The question arises whether the delayed and incomplete fluid redistribution described here is a general phenomenon associated with rapid blood loss or rather is more specific to these (and similar patients) affected by surgery and trauma. Studies of controlled, relatively atraumatic blood loss, such as that occurring with normal blood donation (450-500 mL) or in experimental studies of larger blood losses (1 L), indicate that fluid redistribution occurs rapidly—but incompletely—within minutes, followed by a much slower secondary phase of volume redistribution. One study of 42 blood donors, from each of whom 485 mL blood was withdrawn, found a median fluid shift of 208 mL, that is, almost 45 percent of the blood volume lost, that occurred within minutes after phlebotomy. Heart rate increased significantly (by approx. 6%). Another study of 50 volunteers found that a blood donation of 450 mL led to a very similar (median, 199 mL) rapid fluid shift. Two other studies found that after the removal of as little as 500 mL blood, only half of the lost blood volume was replaced at 24 hours, and after removal of 1 L of blood quickly from healthy normal men, blood volume replacement remained only three-quarters complete at 72 hours. Thus, to what extent the timing, rate, and magnitude of this homeostatic intravascular volume "resuscitation" occurs in these disparate situations of blood loss—ranging from routine blood donation to major trauma and surgery—remains unclear.

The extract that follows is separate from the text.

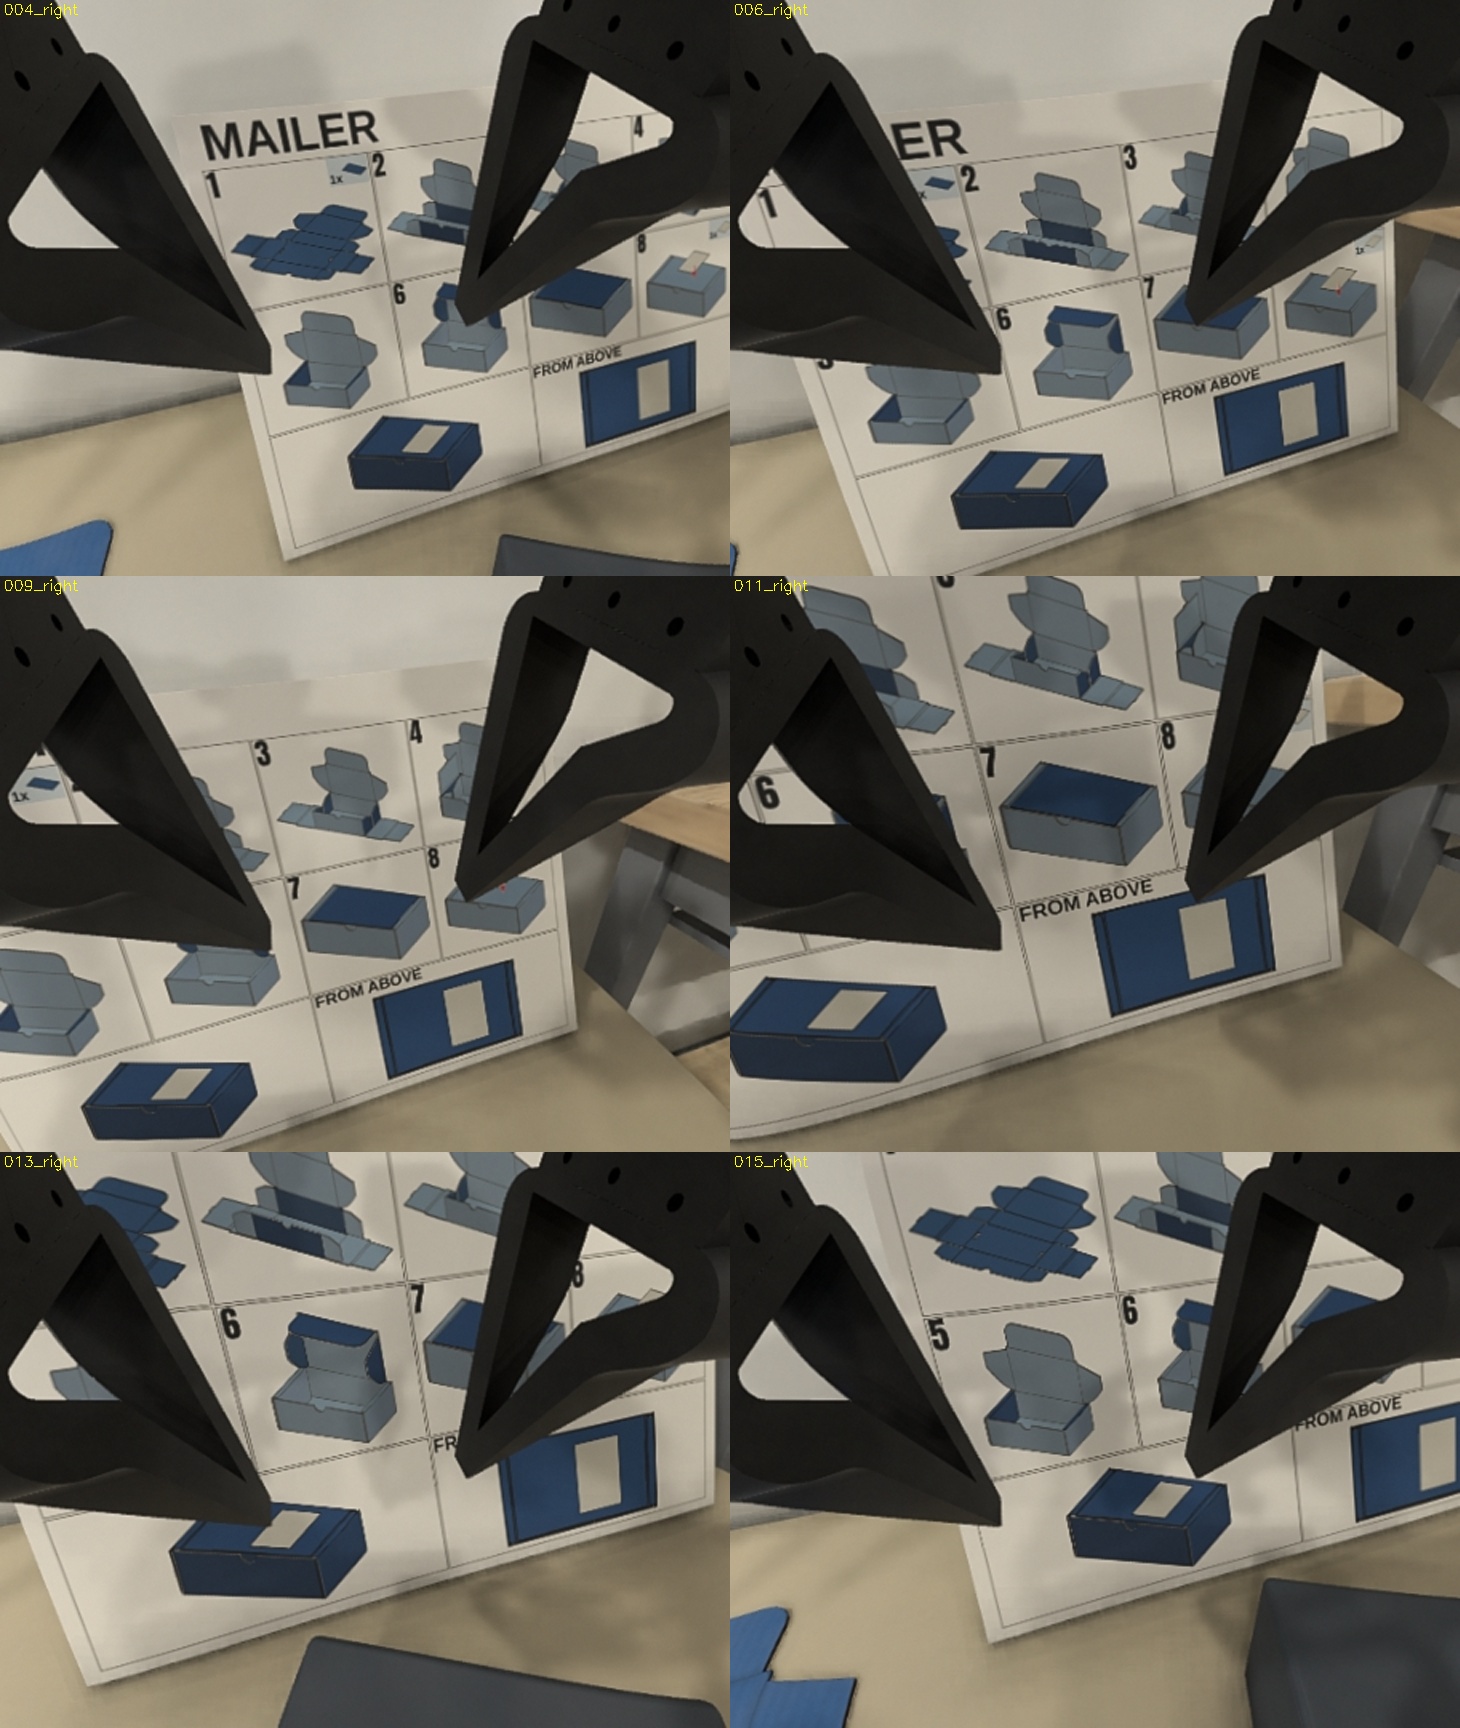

As underscored by Valeri and colleagues, an arbitrary Hct transfusion trigger does not differentiate between normovolemic and hypovolemic anemia. Thus, a "one trigger fits all" approach to transfusion is not appropriate and indicates that different transfusion variables need to be considered in studies assessing Hct or hemoglobin (Hb) thresholds for transfusion triggers, especially if a mixed medical-surgical patient population is assessed, as is often the case in transfusion studies involving critically ill patients.11,12 In a bleeding patient, the decision to transfuse should take into account the presence and rapidity of ongoing bleeding, clinical evidence for disturbed hemodynamics, and—as suggested by this study by Valeri and colleagues—a somewhat higher Hct (or Hb) threshold than used in a normovolemic anemic patient. Without physician awareness of this important matter of cardiovascular physiology and pathophysiology, there is the potential for inadequate treatment of patients and inadequate conclusions in studies of the transfusion trigger if there is overreliance on the Hct measure alone.